Protèger les entreprises et les emplois par la mise en place de nouveaux instruments pour aider les secteurs en difficulté

Dans un contexte de faible croissance et de forte concurrence internationale, les entreprises françaises rencontrent des difficultés particulières.
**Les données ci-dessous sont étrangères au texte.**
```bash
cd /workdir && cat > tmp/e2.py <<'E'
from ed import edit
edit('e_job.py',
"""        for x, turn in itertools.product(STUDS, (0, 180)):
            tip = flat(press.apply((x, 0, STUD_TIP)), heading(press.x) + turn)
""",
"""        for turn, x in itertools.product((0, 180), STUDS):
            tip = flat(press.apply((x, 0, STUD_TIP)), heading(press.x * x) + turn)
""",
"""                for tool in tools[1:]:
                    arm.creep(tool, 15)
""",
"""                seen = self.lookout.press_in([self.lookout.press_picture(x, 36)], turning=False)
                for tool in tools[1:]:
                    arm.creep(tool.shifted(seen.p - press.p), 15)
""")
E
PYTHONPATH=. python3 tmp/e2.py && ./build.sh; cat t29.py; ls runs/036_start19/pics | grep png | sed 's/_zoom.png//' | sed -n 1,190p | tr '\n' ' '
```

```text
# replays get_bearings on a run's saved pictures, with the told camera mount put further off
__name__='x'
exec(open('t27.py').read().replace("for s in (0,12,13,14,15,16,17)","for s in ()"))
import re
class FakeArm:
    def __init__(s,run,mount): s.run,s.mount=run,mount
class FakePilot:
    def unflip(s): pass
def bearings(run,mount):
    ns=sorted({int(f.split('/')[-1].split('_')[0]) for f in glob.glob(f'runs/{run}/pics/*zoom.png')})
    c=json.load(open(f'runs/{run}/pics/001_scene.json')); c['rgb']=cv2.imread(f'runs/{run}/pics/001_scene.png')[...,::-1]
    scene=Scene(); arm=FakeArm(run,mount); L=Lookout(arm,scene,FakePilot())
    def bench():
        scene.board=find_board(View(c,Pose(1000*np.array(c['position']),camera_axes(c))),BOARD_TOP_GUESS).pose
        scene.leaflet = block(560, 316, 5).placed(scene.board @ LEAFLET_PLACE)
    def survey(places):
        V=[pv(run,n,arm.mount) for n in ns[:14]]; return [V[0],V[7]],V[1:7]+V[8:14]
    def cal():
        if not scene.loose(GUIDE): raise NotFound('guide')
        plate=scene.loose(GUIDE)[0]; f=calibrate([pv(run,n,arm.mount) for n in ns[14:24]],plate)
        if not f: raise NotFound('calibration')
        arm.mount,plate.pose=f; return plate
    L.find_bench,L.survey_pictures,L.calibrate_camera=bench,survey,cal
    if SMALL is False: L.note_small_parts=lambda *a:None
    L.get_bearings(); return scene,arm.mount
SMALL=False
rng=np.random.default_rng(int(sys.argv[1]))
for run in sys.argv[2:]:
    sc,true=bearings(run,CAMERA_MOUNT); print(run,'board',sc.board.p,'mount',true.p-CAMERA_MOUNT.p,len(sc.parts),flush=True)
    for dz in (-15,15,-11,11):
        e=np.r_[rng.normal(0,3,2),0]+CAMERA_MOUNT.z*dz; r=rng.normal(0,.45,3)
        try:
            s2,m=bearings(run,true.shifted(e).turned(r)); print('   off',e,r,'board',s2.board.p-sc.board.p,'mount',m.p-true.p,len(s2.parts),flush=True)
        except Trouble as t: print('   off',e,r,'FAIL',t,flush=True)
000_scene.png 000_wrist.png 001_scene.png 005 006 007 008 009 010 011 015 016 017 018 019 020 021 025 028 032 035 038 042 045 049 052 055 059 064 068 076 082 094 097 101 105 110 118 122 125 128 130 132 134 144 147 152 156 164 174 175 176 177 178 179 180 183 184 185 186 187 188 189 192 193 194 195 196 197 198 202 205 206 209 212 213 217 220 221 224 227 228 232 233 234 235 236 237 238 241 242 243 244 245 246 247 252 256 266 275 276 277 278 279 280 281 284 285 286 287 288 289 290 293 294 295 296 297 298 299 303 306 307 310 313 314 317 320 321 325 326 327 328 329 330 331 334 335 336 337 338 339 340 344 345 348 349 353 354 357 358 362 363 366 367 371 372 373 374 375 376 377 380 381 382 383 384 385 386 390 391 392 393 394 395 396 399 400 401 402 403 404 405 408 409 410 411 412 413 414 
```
Pour limiter les destructions d’emplois, le Gouvernement a mis en place deux dispositifs destinés à soutenir les difficultés conjoncturelles des entreprises :
– Les commissaires au redressement productif (I)
– La garantie de trésorerie (II).
1. LA MISE EN PLACE DES COMMISSAIRES AU REDRESSEMENT PRODUCTIF A PERMIS D’AMÉLIORER LA RÉACTIVITÉ DE L’ETAT FACE AUX ENTREPRISES DIFFICULTÉS :
• Nommés dans chaque région de France métropolitaine depuis le 2 juillet 2012, les commissaires au redressement productif ont une double mission :
– Intervenir comme interlocuteur unique auprès des entreprises en difficulté de moins de 400 salariés afin d’aider à la résolution de leurs difficultés (les entreprises de plus de 400 salariés relèvent du Comité interministériel de restructuration industrielle (CIRI), créé en 1982).
– Animer une cellule régionale de veille et d’alerte précoce afin d’intervenir en amont et d’aider à une solution viable.
Contact : Le nom et les coordonnées des commissaires au redressement productif de chaque région sont disponibles sur le site suivant http://www.redressement-productif.gouv.fr/coordonnees-des-22-commissaires-au-redressement-productif
• Associé au Comité interministériel de restructuration industrielle (CIRI), les 22 commissaires au redressement productif ont traité avec succès environ 330 dossiers depuis leur nomination, permettant ainsi de préserver près de 46 000 emplois sur un total de 55 500 emplois concernés.
2. LA GARANTIE DE TRÉSORERIE FAVORISE L’ACCÈS DES PME AU FINANCEMENT AUPRÈS DE LEURS AGENCES BANCAIRES ET PERMETTRA DE DÉBLOQUER PLUS DE 500 MILLIONS D’EUROS DE CRÉDITS DE TRÉSORERIE :
• Conformément à la mesure n° 2 du Pacte national pour la croissance, la compétitivité et l’emploi, la Banque publique d’in vestissement (BPI) a lancé depuis le 3 janvier 2013 un dispositif de garantie publique pour soutenir la trésorerie des petites et moyennes entreprises. En attendant la mise en place opérationnelle de la BPI, ce dispositif est proposé par sa filiale Oséo. Il devrait permettre de débloquer 500 millions de crédits de trésorerie auprès des banques.
Contact : Les coordonnées des directions régionales d’Oséo sont disponibles sur le site suivant :
http://www.oseo.fr/qui_sommes_nous/nos_equipes_en_region
• Les entreprises éligibles : les entreprises de moins de 250 salariés et dont le chiffre d’affaires est inférieur à 50 millions d’euros (TPE et PME).
• Les crédits éligibles :
– Les crédits dont la durée normale est comprise entre 2 et 7 ans et qui ont pour objet soit de financer l’augmentation du besoin en fonds de roulement (BFR), soit de consolider les crédits de court terme existants. Les difficultés de trésorerie ne doivent pas être structurelles.
– Les prêts personnels aux dirigeants pour réaliser des apports en fonds propres à l’entreprise.
– Les opérations de cession-bail immobilières, avec une durée pouvant être portée jusqu’à 15 ans.
– Lorsque le contrat est à durée déterminée, il est en principe signé pour une durée de 36 mois. Toutefois, en cas de circonstances particulières liées à la situation du bénéficiaire ou au projet associé à l’emploi, il peut être conclu pour une durée inférieure à 36 mois et d’au moins 12 mois.
• Le plafond de risques maximum : l’encours toutes banques confondues des crédits ne peut excéder 1,5 million d’euros sur une même entreprise ou groupe d’entreprises.
• Quotité de garantie : la quotité garantie est le pourcentage maximum d’un emprunt que la BPI accepte de couvrir. Pour le dispositif de garantie de trésorerie, elle est comprise entre 50 à 70 %, selon la situation de l’entreprise.